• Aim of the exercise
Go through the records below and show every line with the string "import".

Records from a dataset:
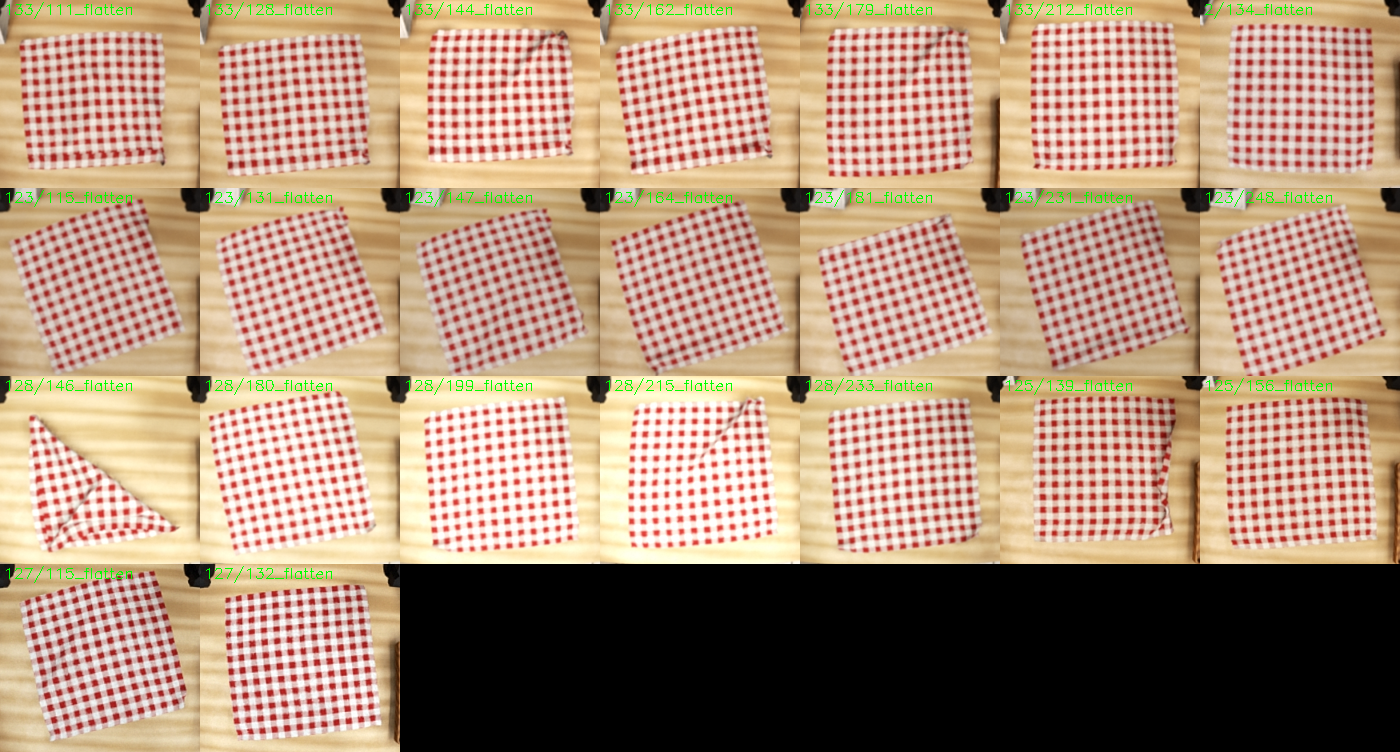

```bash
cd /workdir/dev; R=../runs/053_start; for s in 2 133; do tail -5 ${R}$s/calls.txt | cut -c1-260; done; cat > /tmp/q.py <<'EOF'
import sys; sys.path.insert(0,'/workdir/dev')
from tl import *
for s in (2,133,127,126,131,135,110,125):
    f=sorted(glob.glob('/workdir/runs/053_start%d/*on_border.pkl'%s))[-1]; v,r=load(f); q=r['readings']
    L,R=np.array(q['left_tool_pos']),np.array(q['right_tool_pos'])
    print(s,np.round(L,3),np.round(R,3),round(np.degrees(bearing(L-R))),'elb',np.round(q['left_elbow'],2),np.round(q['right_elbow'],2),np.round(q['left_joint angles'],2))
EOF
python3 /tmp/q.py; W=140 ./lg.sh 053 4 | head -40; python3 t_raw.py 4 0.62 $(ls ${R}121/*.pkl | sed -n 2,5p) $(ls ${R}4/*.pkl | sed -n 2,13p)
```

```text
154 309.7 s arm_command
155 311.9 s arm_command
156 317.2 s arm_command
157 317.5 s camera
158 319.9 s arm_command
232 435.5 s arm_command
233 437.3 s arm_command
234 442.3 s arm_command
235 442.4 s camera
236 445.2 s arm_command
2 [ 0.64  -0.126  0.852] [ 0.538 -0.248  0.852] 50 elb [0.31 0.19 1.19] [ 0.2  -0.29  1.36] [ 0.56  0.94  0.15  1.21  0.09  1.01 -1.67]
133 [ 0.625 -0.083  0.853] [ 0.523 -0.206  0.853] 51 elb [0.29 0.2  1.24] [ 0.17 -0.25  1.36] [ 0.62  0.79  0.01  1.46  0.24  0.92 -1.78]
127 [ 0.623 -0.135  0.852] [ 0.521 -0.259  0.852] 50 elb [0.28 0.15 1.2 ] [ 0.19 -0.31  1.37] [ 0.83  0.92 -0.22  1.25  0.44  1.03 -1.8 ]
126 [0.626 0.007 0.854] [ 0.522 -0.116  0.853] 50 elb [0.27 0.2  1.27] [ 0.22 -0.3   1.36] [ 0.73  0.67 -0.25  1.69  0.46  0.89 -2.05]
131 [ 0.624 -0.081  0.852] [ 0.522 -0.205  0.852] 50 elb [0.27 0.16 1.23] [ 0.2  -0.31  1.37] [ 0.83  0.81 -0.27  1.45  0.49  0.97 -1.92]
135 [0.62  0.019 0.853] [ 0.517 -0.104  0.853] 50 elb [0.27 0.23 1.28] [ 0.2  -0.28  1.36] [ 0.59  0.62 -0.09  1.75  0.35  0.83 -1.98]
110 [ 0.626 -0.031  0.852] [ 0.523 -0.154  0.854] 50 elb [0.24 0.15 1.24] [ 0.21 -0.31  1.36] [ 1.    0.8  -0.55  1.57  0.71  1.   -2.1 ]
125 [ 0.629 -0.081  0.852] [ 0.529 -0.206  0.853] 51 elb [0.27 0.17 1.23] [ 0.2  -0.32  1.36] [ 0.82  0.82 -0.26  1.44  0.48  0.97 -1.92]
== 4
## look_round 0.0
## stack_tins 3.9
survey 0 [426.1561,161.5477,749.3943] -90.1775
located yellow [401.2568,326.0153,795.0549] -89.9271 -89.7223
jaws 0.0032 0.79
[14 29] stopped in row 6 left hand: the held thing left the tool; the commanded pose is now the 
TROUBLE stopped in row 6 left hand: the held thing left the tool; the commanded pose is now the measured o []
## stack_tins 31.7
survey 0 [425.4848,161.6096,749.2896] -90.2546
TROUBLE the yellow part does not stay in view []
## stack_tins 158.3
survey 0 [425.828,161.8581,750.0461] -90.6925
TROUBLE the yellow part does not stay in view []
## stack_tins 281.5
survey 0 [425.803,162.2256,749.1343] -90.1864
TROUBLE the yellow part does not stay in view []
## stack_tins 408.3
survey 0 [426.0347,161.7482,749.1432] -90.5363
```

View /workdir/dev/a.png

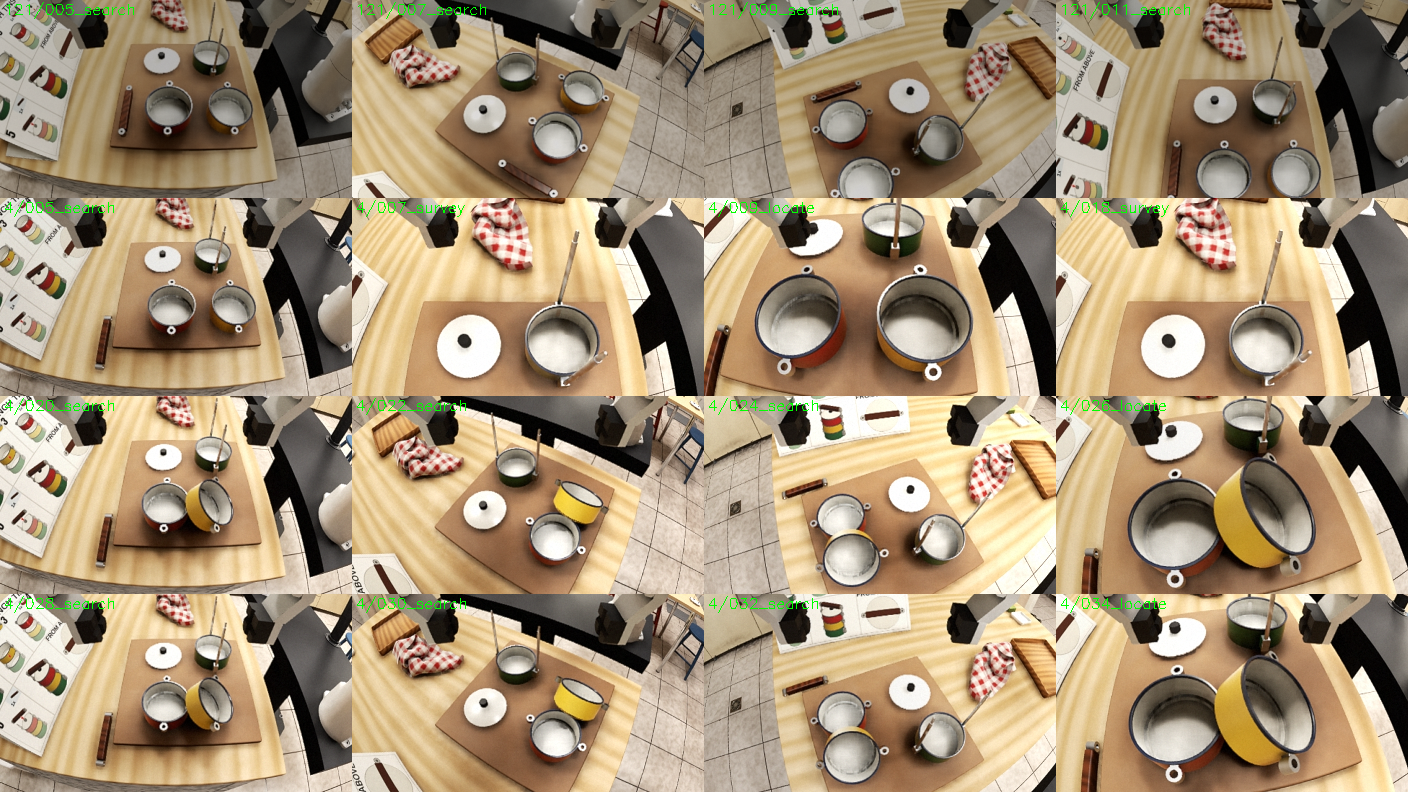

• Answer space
import sys; sys.path.insert(0,'/workdir/dev')
from tl import *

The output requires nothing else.